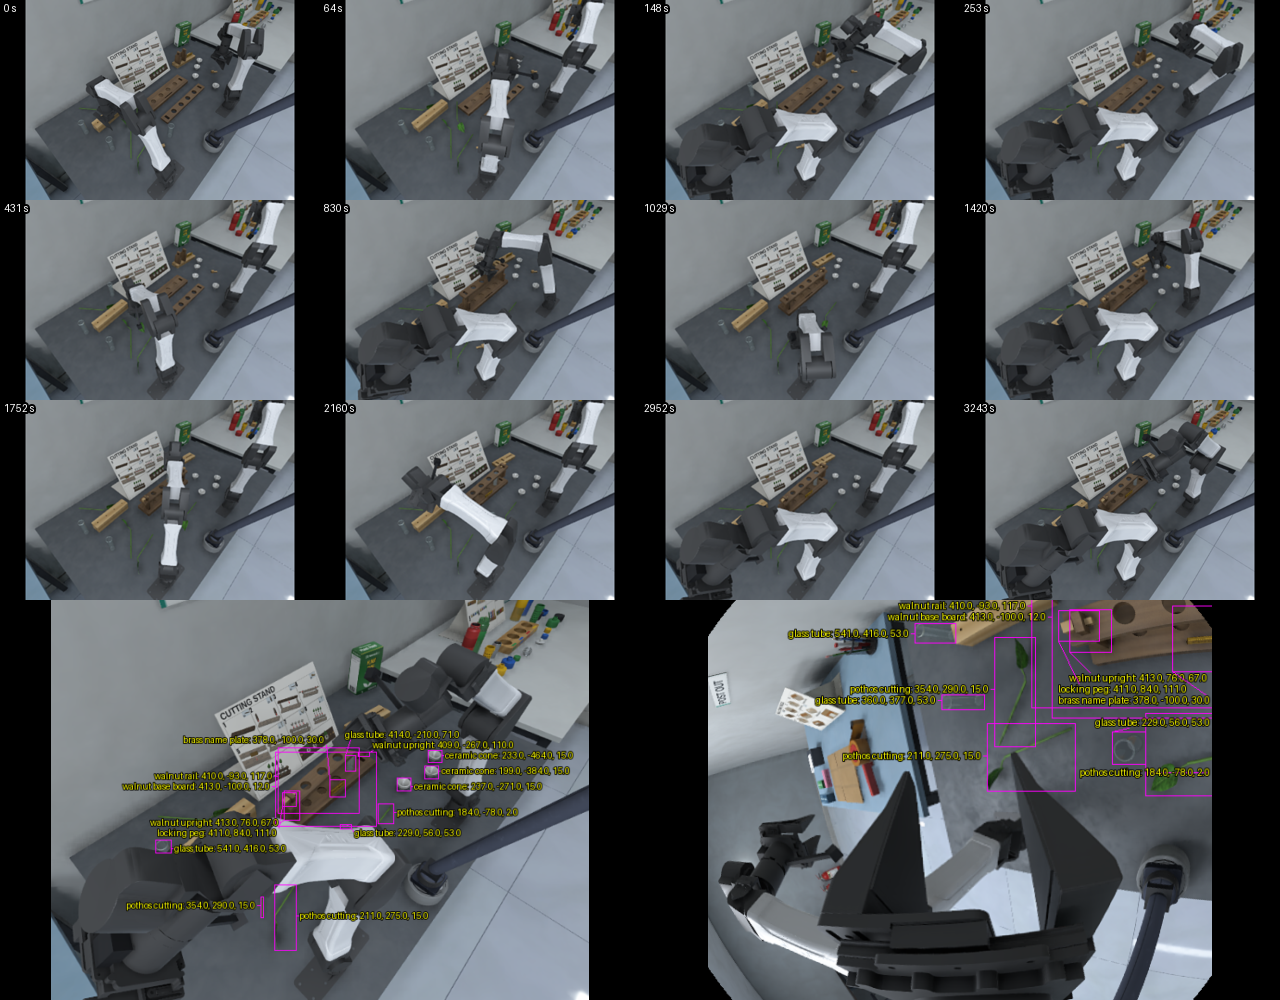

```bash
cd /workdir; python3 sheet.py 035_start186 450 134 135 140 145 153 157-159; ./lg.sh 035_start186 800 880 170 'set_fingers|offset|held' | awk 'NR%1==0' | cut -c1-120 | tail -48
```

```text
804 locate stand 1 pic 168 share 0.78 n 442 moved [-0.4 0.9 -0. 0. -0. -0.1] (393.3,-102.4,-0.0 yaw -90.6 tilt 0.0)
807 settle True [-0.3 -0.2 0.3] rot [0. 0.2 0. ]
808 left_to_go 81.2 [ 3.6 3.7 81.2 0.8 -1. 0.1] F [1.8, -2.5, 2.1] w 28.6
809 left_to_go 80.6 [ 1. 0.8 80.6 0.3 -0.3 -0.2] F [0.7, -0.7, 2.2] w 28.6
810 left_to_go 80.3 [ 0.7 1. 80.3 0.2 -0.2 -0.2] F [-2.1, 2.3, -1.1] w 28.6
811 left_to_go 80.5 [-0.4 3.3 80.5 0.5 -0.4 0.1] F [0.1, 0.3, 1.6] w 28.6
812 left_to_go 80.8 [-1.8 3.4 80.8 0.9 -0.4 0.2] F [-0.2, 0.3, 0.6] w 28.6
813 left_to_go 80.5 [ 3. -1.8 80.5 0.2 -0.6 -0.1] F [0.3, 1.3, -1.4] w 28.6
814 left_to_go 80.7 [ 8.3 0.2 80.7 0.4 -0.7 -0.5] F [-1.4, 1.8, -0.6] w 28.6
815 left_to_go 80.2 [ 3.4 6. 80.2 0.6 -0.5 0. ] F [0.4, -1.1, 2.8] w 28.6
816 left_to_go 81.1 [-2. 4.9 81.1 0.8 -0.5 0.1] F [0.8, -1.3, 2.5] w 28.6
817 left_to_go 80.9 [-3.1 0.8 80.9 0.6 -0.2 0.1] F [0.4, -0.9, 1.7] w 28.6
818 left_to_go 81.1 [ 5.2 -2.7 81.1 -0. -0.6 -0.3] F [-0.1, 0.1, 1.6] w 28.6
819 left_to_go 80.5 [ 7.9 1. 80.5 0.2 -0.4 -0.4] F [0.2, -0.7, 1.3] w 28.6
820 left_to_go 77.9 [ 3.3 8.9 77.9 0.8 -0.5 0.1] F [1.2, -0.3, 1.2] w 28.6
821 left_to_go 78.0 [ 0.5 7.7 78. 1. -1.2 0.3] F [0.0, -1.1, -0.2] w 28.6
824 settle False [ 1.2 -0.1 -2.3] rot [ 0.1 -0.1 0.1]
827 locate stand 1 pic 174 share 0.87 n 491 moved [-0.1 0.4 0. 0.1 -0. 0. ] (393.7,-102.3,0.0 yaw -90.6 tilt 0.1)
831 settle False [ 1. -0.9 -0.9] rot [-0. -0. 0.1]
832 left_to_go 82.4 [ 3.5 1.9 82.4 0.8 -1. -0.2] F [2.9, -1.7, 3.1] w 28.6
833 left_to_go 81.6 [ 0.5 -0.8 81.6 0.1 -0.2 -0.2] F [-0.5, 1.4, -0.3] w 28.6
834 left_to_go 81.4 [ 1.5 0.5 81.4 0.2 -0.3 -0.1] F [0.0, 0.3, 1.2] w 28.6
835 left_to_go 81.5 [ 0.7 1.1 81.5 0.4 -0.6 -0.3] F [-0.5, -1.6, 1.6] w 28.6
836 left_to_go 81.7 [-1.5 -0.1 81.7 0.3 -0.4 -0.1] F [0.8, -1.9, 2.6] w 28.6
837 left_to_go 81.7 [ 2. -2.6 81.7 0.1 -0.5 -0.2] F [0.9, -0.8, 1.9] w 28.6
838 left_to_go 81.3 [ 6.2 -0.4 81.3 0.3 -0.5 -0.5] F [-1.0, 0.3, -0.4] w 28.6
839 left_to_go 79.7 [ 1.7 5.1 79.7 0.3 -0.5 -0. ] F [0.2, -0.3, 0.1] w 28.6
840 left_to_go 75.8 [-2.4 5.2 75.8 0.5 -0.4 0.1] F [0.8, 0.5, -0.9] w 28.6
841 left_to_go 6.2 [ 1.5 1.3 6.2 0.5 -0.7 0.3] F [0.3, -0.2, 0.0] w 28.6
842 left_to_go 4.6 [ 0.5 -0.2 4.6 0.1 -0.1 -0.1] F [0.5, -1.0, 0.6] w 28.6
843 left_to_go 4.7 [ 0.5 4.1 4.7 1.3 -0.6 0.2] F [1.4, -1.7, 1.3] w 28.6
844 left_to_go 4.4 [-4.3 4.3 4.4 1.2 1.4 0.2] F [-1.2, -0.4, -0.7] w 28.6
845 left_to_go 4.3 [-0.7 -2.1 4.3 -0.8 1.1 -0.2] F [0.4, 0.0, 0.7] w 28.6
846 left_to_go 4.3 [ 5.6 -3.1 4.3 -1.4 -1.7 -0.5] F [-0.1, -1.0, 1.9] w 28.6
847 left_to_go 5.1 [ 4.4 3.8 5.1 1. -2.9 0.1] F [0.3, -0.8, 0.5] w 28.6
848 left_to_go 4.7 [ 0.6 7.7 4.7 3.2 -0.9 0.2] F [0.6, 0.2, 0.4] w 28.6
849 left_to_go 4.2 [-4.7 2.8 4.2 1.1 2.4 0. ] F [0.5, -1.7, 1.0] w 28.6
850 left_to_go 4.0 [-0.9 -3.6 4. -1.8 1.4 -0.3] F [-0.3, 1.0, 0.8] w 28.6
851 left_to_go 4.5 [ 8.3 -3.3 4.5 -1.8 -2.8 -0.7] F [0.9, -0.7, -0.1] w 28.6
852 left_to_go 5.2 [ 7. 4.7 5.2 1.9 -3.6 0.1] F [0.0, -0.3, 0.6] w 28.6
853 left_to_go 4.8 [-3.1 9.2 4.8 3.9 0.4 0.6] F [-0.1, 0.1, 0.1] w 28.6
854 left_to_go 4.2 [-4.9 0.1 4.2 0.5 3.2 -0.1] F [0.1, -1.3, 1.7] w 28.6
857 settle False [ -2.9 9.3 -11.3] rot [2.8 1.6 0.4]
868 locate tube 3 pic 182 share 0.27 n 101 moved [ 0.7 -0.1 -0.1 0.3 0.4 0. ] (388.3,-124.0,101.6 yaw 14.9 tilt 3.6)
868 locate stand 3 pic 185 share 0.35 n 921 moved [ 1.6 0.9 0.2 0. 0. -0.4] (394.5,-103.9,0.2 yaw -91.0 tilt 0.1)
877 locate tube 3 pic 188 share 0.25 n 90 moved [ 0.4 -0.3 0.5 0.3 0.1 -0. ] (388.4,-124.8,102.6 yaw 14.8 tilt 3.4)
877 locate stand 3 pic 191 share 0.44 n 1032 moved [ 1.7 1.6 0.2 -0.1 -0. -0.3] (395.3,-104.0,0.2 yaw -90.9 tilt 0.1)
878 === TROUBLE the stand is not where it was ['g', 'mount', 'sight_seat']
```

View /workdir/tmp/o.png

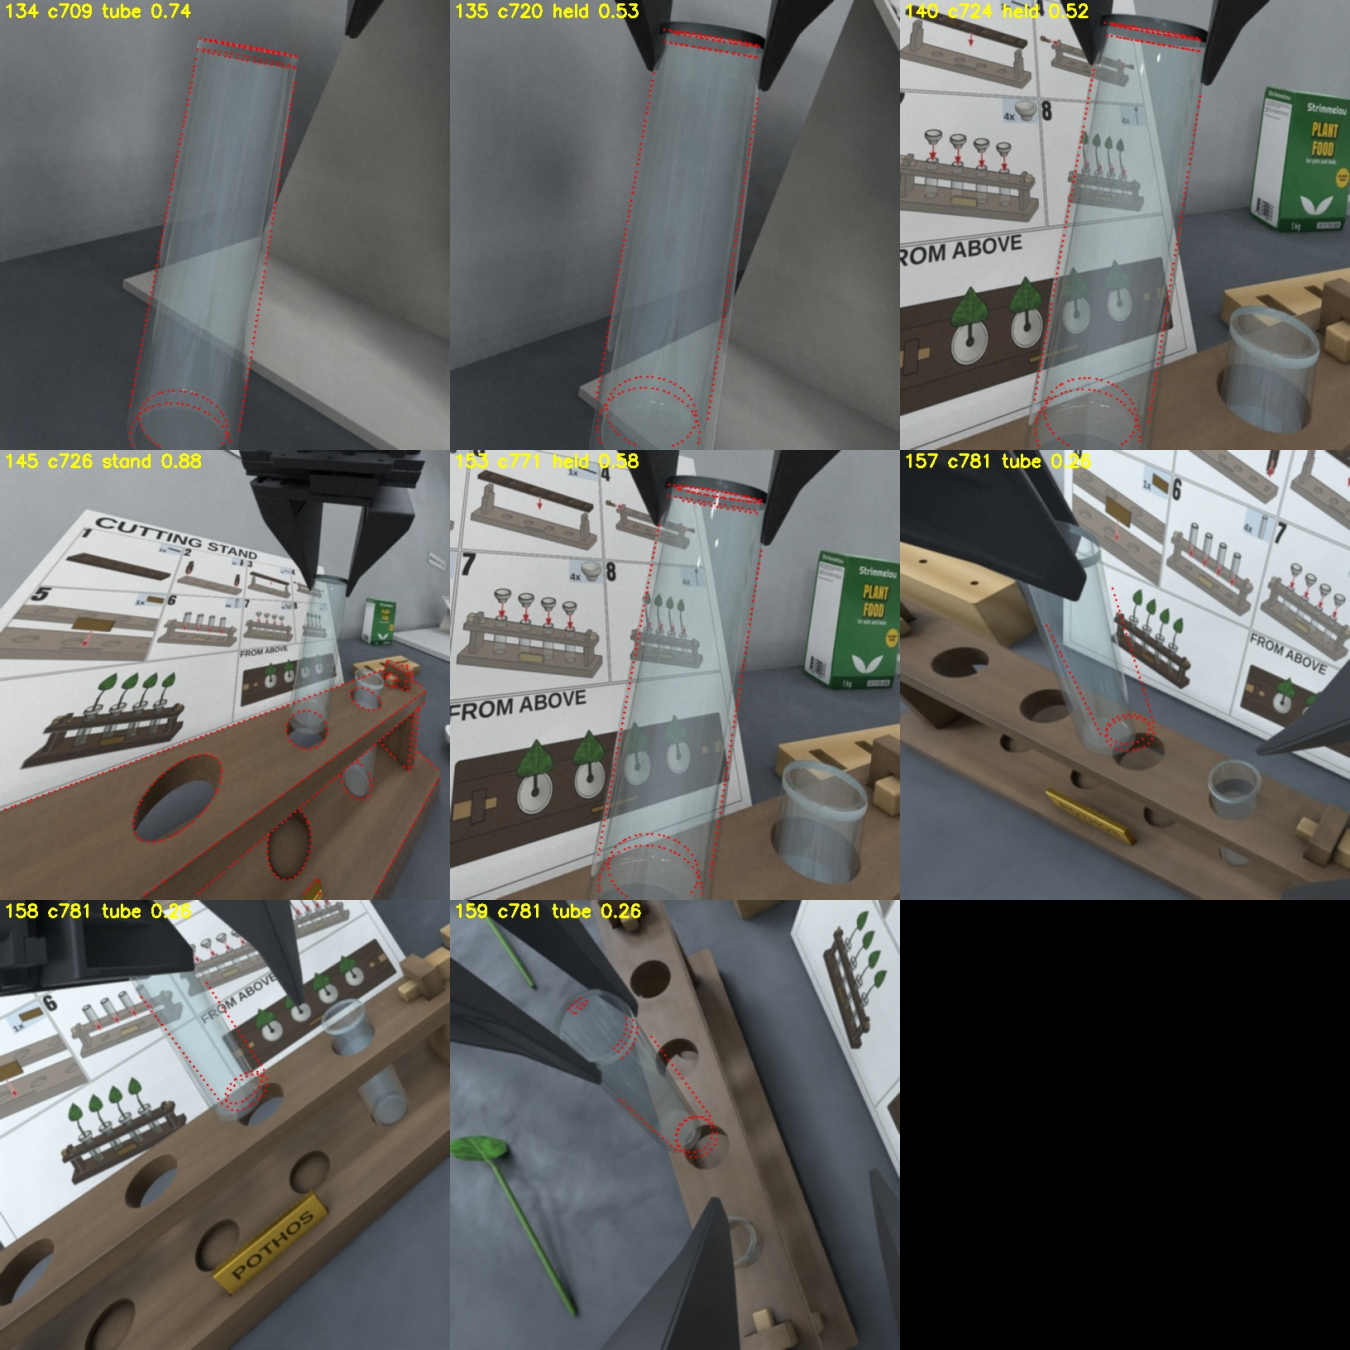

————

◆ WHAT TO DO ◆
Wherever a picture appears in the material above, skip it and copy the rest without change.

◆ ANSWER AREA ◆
```bash
cd /workdir; python3 sheet.py 035_start186 450 134 135 140 145 153 157-159; ./lg.sh 035_start186 800 880 170 'set_fingers|offset|held' | awk 'NR%1==0' | cut -c1-120 | tail -48
```

```text
804 locate stand 1 pic 168 share 0.78 n 442 moved [-0.4 0.9 -0. 0. -0. -0.1] (393.3,-102.4,-0.0 yaw -90.6 tilt 0.0)
807 settle True [-0.3 -0.2 0.3] rot [0. 0.2 0. ]
808 left_to_go 81.2 [ 3.6 3.7 81.2 0.8 -1. 0.1] F [1.8, -2.5, 2.1] w 28.6
809 left_to_go 80.6 [ 1. 0.8 80.6 0.3 -0.3 -0.2] F [0.7, -0.7, 2.2] w 28.6
810 left_to_go 80.3 [ 0.7 1. 80.3 0.2 -0.2 -0.2] F [-2.1, 2.3, -1.1] w 28.6
811 left_to_go 80.5 [-0.4 3.3 80.5 0.5 -0.4 0.1] F [0.1, 0.3, 1.6] w 28.6
812 left_to_go 80.8 [-1.8 3.4 80.8 0.9 -0.4 0.2] F [-0.2, 0.3, 0.6] w 28.6
813 left_to_go 80.5 [ 3. -1.8 80.5 0.2 -0.6 -0.1] F [0.3, 1.3, -1.4] w 28.6
814 left_to_go 80.7 [ 8.3 0.2 80.7 0.4 -0.7 -0.5] F [-1.4, 1.8, -0.6] w 28.6
815 left_to_go 80.2 [ 3.4 6. 80.2 0.6 -0.5 0. ] F [0.4, -1.1, 2.8] w 28.6
816 left_to_go 81.1 [-2. 4.9 81.1 0.8 -0.5 0.1] F [0.8, -1.3, 2.5] w 28.6
817 left_to_go 80.9 [-3.1 0.8 80.9 0.6 -0.2 0.1] F [0.4, -0.9, 1.7] w 28.6
818 left_to_go 81.1 [ 5.2 -2.7 81.1 -0. -0.6 -0.3] F [-0.1, 0.1, 1.6] w 28.6
819 left_to_go 80.5 [ 7.9 1. 80.5 0.2 -0.4 -0.4] F [0.2, -0.7, 1.3] w 28.6
820 left_to_go 77.9 [ 3.3 8.9 77.9 0.8 -0.5 0.1] F [1.2, -0.3, 1.2] w 28.6
821 left_to_go 78.0 [ 0.5 7.7 78. 1. -1.2 0.3] F [0.0, -1.1, -0.2] w 28.6
824 settle False [ 1.2 -0.1 -2.3] rot [ 0.1 -0.1 0.1]
827 locate stand 1 pic 174 share 0.87 n 491 moved [-0.1 0.4 0. 0.1 -0. 0. ] (393.7,-102.3,0.0 yaw -90.6 tilt 0.1)
831 settle False [ 1. -0.9 -0.9] rot [-0. -0. 0.1]
832 left_to_go 82.4 [ 3.5 1.9 82.4 0.8 -1. -0.2] F [2.9, -1.7, 3.1] w 28.6
833 left_to_go 81.6 [ 0.5 -0.8 81.6 0.1 -0.2 -0.2] F [-0.5, 1.4, -0.3] w 28.6
834 left_to_go 81.4 [ 1.5 0.5 81.4 0.2 -0.3 -0.1] F [0.0, 0.3, 1.2] w 28.6
835 left_to_go 81.5 [ 0.7 1.1 81.5 0.4 -0.6 -0.3] F [-0.5, -1.6, 1.6] w 28.6
836 left_to_go 81.7 [-1.5 -0.1 81.7 0.3 -0.4 -0.1] F [0.8, -1.9, 2.6] w 28.6
837 left_to_go 81.7 [ 2. -2.6 81.7 0.1 -0.5 -0.2] F [0.9, -0.8, 1.9] w 28.6
838 left_to_go 81.3 [ 6.2 -0.4 81.3 0.3 -0.5 -0.5] F [-1.0, 0.3, -0.4] w 28.6
839 left_to_go 79.7 [ 1.7 5.1 79.7 0.3 -0.5 -0. ] F [0.2, -0.3, 0.1] w 28.6
840 left_to_go 75.8 [-2.4 5.2 75.8 0.5 -0.4 0.1] F [0.8, 0.5, -0.9] w 28.6
841 left_to_go 6.2 [ 1.5 1.3 6.2 0.5 -0.7 0.3] F [0.3, -0.2, 0.0] w 28.6
842 left_to_go 4.6 [ 0.5 -0.2 4.6 0.1 -0.1 -0.1] F [0.5, -1.0, 0.6] w 28.6
843 left_to_go 4.7 [ 0.5 4.1 4.7 1.3 -0.6 0.2] F [1.4, -1.7, 1.3] w 28.6
844 left_to_go 4.4 [-4.3 4.3 4.4 1.2 1.4 0.2] F [-1.2, -0.4, -0.7] w 28.6
845 left_to_go 4.3 [-0.7 -2.1 4.3 -0.8 1.1 -0.2] F [0.4, 0.0, 0.7] w 28.6
846 left_to_go 4.3 [ 5.6 -3.1 4.3 -1.4 -1.7 -0.5] F [-0.1, -1.0, 1.9] w 28.6
847 left_to_go 5.1 [ 4.4 3.8 5.1 1. -2.9 0.1] F [0.3, -0.8, 0.5] w 28.6
848 left_to_go 4.7 [ 0.6 7.7 4.7 3.2 -0.9 0.2] F [0.6, 0.2, 0.4] w 28.6
849 left_to_go 4.2 [-4.7 2.8 4.2 1.1 2.4 0. ] F [0.5, -1.7, 1.0] w 28.6
850 left_to_go 4.0 [-0.9 -3.6 4. -1.8 1.4 -0.3] F [-0.3, 1.0, 0.8] w 28.6
851 left_to_go 4.5 [ 8.3 -3.3 4.5 -1.8 -2.8 -0.7] F [0.9, -0.7, -0.1] w 28.6
852 left_to_go 5.2 [ 7. 4.7 5.2 1.9 -3.6 0.1] F [0.0, -0.3, 0.6] w 28.6
853 left_to_go 4.8 [-3.1 9.2 4.8 3.9 0.4 0.6] F [-0.1, 0.1, 0.1] w 28.6
854 left_to_go 4.2 [-4.9 0.1 4.2 0.5 3.2 -0.1] F [0.1, -1.3, 1.7] w 28.6
857 settle False [ -2.9 9.3 -11.3] rot [2.8 1.6 0.4]
868 locate tube 3 pic 182 share 0.27 n 101 moved [ 0.7 -0.1 -0.1 0.3 0.4 0. ] (388.3,-124.0,101.6 yaw 14.9 tilt 3.6)
868 locate stand 3 pic 185 share 0.35 n 921 moved [ 1.6 0.9 0.2 0. 0. -0.4] (394.5,-103.9,0.2 yaw -91.0 tilt 0.1)
877 locate tube 3 pic 188 share 0.25 n 90 moved [ 0.4 -0.3 0.5 0.3 0.1 -0. ] (388.4,-124.8,102.6 yaw 14.8 tilt 3.4)
877 locate stand 3 pic 191 share 0.44 n 1032 moved [ 1.7 1.6 0.2 -0.1 -0. -0.3] (395.3,-104.0,0.2 yaw -90.9 tilt 0.1)
878 === TROUBLE the stand is not where it was ['g', 'mount', 'sight_seat']
```

View /workdir/tmp/o.png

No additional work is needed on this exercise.